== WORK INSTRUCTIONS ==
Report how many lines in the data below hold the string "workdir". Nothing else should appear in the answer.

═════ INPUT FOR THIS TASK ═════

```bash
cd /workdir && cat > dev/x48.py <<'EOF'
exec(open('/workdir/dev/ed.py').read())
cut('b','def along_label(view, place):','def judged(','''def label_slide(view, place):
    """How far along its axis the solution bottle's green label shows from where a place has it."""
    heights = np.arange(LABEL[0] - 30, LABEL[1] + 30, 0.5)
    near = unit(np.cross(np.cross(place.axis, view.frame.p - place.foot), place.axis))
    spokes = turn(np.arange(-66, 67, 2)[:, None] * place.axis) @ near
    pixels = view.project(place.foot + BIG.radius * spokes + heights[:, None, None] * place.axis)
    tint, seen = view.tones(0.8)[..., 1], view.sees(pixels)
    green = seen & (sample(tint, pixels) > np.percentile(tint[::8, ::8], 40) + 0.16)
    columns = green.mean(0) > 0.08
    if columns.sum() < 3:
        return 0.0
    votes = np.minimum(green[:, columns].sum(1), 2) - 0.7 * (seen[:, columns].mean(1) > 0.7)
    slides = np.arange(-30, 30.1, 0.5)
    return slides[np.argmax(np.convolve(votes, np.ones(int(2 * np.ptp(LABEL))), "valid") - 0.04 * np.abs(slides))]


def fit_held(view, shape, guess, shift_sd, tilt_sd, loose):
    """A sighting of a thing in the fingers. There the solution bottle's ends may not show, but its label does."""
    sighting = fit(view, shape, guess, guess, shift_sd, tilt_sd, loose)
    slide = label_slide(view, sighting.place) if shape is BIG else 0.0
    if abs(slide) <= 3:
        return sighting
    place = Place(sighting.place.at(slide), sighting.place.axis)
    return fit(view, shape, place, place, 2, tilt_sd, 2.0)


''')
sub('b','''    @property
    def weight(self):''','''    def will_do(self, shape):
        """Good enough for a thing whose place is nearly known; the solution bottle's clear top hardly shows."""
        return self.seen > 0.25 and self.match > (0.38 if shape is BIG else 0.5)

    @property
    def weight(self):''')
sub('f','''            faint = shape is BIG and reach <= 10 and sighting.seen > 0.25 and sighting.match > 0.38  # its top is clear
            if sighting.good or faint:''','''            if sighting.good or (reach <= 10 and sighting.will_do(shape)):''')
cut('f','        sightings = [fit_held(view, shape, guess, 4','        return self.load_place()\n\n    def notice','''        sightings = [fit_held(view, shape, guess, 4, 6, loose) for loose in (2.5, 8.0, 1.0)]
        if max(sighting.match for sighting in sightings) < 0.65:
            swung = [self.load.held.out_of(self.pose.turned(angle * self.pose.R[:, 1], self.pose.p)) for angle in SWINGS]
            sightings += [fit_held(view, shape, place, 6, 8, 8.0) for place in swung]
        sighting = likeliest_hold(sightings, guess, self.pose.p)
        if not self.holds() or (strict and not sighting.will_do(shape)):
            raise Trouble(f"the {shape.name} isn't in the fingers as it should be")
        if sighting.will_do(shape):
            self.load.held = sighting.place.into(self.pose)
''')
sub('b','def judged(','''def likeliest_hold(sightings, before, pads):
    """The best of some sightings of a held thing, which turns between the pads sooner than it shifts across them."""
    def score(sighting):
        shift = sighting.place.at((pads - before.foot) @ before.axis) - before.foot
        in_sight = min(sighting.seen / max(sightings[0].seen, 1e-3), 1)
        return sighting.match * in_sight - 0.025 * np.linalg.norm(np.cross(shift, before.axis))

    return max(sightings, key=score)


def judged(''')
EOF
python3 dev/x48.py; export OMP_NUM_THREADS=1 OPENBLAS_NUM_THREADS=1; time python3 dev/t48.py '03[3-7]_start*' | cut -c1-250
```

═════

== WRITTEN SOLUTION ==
2